Having a detached, outside perspective on those issues isn’t enough. Psychologists have to take all the many factors that go into people’s lives and be able to put the puzzle together to fish the why out of the what. It really is like a puzzle in some cases, and you need the kind of brain that somehow can snap the pieces together when you see them, making connections that your patients or even their closest friends and family can’t see.
5. Communication
Naturally, when you are putting those insights together, it doesn’t do you any good if you can’t communicate them back to the patient. Or, if you are research or theorist, to communicate your insights out to the wider world of psychology.
That makes excellent communication skills an absolute must for psychologists. You have to be able to ask the right questions to get the information you need to start off with. Then you need to have the tact and skill to follow up with sometimes sensitive questions. Finally, you have to be able to put together your own thoughts, either in speech or writing, to help other people understand what you have come to understand. It’s a tall order, but it’s a bare minimum for being successful as a psychologist.
6. Curiosity
Even if you aren’t a researcher by position, every psychologist has to have a basic level of curiosity about psychological phenomena and what makes people tick. If you aren’t interested in those innermost experiences, you aren’t likely to pursue the threads of thoughts as far as they need to be taken. You won’t be asking the right questions, and you may not take the time that is needed to really think through psychological experiences and get to the heart of the matter.
7. Flexibility
One of the great things about psychology is the variety. Even when you specialize in a particular niche, you’ll find out really quickly that ever single case is different.

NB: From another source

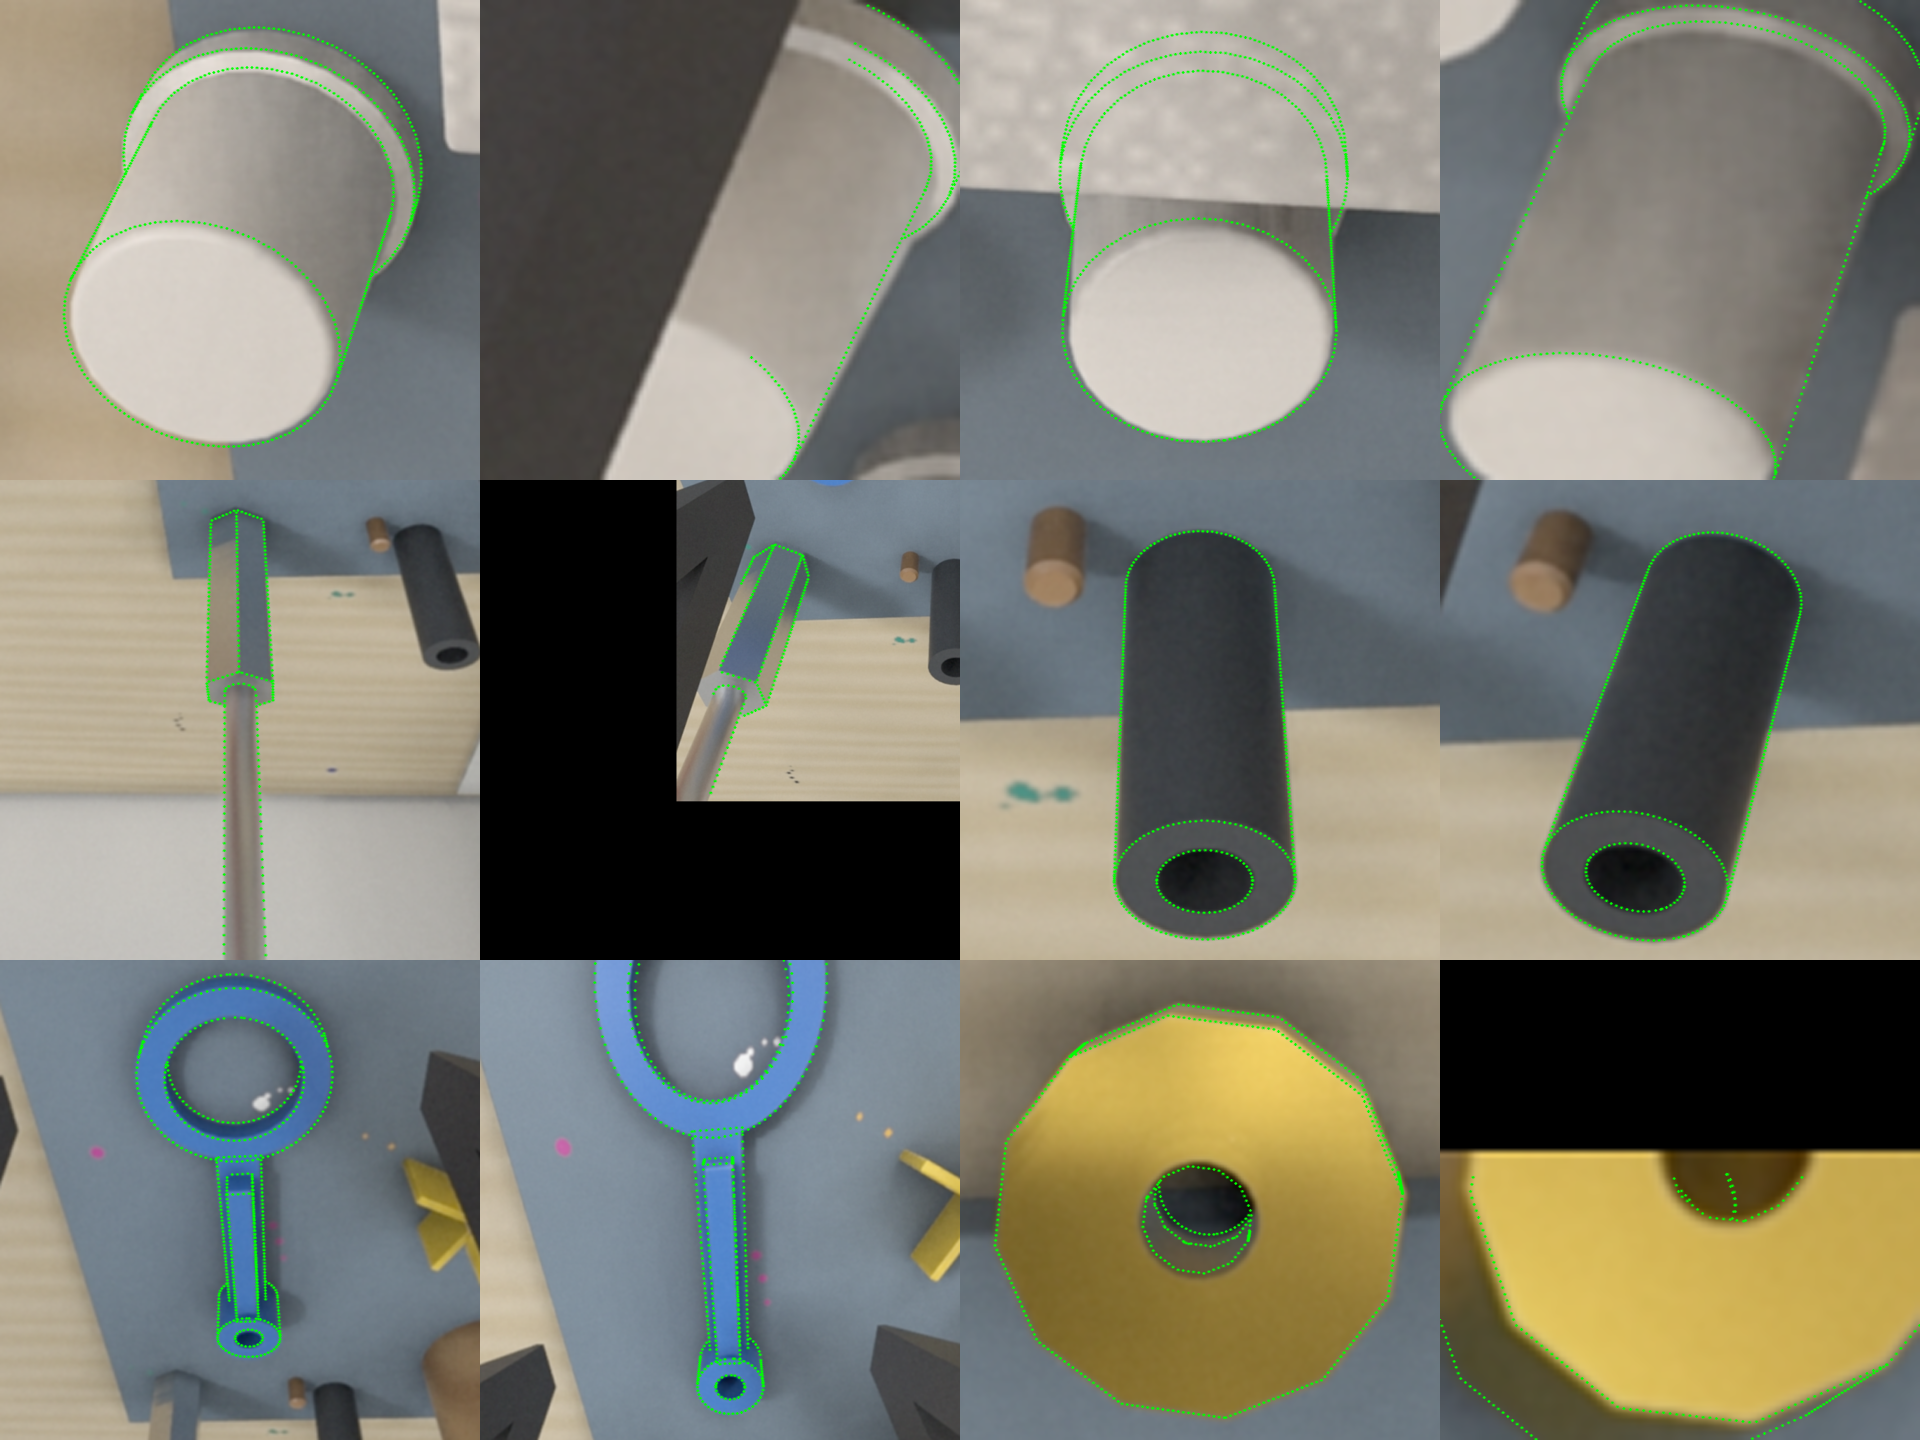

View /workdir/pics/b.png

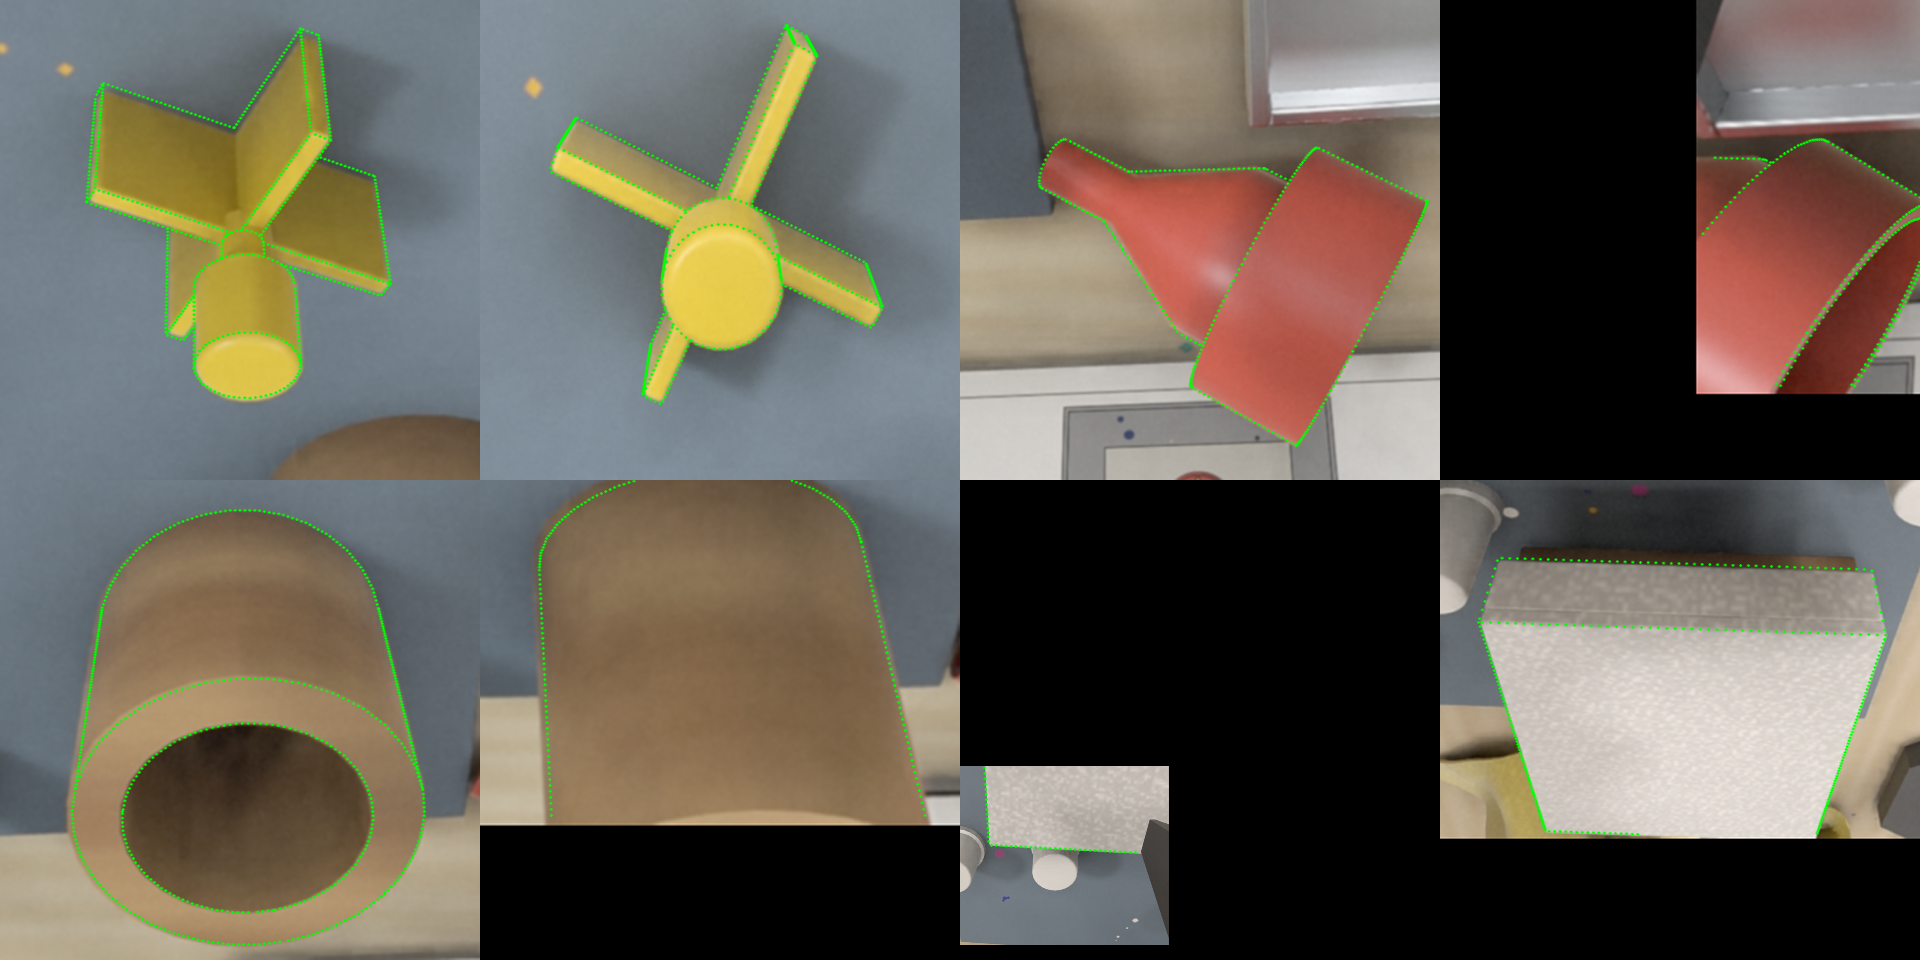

Every person is unique. That means your approach, whether studying or treating that person, will need to be adaptable.
Solutions that work for one case of depression may be the totally wrong call when treating a different person with the same issue. Your professional discretion is the only thing standing between success and disaster in those decisions. You need to understand the differences and have the flexibility to change up your approach when it is called for.
8. Diligence
Finally, you need to have the attitude and the fortitude to see things through to the end. Patience by itself isn’t enough. You also need the drive to keep your other important skills honed. When you flexibility starts to harden up, when your curiosity levels get low, when your communication takes extra effort… that’s when you have to be extra diligent to make sure you are maintaining your professional standards and offering the kind of treatment that psychologists have to deliver.
Of course, the qualities of a good psychologist don’t have to end there. Not every graduate from elite accounting programs comes out like a cookie cutter. Perhaps your skills will include kindness or a high level of compassion that will play into your unique value as a psychologist. There is plenty of room for those skills too. You want to differentiate yourself from other professionals, after all.
But no matter what your niche or industry, you’ll still start with developing the essential skills needed to be a psychologist.